HOOD: At our third stop we get to see just how random the path of the fire is…

HOOD IN SCENE NARRATION:So now I’m standing in a parking lot along Highway 14. There’s a tin steel roof and some rubble underneath…It’s amazing to me it’s flattened and you see some black around it, then there’s still weeds growing inbetween the panes of cement.

LOVE: Absolutely. Not only did this building get destroyed, but take a look at the information kiosk, it’s all wood, with wood singles. That right there shows the fickleness of forest fires. That’s what we have as these challenges to try to keep ahead and on top of things like that.

HOOD: Fickleness and intensity, that thing is flattened…

LOVE; It is. Even if you look around there’s green. Within 15 feet of where you and I are standing now, beautiful green trees, however things are also black.
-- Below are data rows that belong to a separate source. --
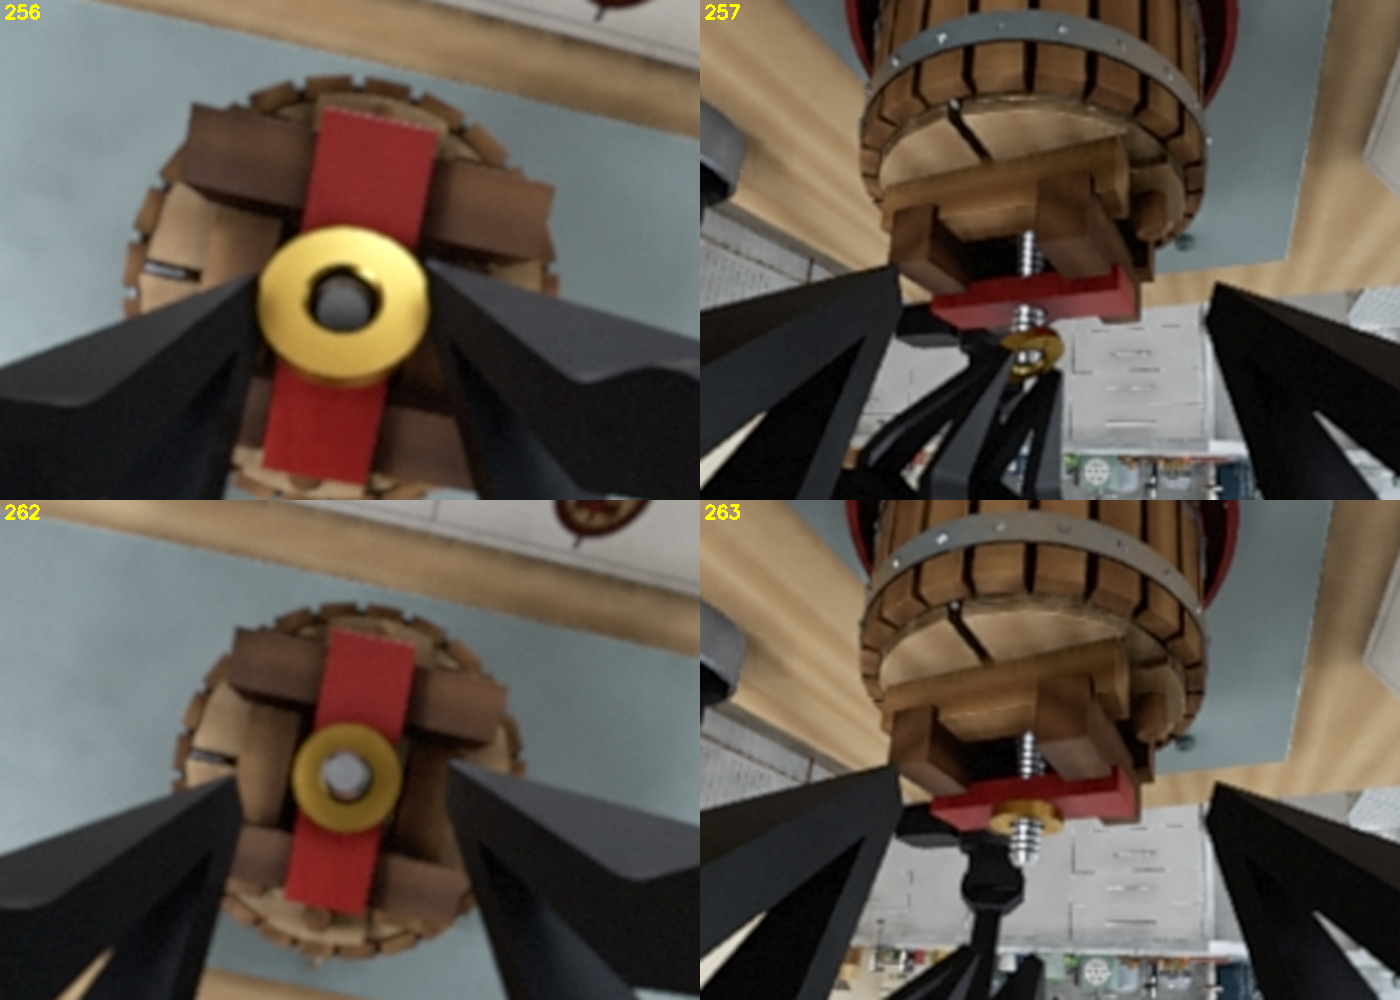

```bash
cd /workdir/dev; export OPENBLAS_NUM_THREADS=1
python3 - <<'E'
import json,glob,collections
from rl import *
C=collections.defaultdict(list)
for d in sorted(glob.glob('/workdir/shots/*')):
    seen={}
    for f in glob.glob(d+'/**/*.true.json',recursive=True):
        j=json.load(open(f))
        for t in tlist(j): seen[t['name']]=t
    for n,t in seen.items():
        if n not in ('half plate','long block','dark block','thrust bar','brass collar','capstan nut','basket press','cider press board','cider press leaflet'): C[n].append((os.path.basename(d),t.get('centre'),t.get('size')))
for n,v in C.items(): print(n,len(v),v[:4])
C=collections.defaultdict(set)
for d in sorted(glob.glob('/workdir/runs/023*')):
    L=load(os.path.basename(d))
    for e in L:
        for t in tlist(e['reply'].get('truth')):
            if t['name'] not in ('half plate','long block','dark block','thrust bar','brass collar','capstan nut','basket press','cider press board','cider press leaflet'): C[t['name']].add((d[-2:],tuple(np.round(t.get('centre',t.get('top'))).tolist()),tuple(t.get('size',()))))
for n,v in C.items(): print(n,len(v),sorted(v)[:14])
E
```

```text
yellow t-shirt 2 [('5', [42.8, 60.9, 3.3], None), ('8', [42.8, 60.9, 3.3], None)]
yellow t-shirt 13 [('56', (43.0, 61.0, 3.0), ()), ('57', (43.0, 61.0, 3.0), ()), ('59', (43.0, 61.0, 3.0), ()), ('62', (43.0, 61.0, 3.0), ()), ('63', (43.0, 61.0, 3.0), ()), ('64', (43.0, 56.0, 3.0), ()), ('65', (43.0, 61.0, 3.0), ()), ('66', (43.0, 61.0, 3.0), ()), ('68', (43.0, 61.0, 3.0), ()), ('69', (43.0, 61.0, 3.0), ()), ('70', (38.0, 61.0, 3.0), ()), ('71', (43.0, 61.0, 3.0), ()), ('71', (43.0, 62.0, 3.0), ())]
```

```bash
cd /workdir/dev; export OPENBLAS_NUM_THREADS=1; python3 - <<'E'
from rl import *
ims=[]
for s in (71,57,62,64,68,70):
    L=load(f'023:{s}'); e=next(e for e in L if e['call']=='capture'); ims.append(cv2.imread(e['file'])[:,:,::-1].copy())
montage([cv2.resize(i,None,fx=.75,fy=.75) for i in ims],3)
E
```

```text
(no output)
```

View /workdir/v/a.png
Our fourth---and last—stop is miles further up the canyon at the Gateway Natural Area. This lush green area is the polar opposite to what we can see just 100 yards away

HOOD IN SCENE NARRATION: You know it’s scorched along Highway 14, but when we come to this natural area, it’s business as usual. It looks exactly like it did before. Love says that he wants people to know that areas like this are still very much a concern…

LOVE: Green islands like this can reburn if an ember gets going again. And it can reburn just as fierce as the first time the fire came through.

HOOD: Those embers could be anywhere right now in the canyon, according to Love. And that means that the more than 1900 personnel working in this area aren’t going to be calling it quits any time soon.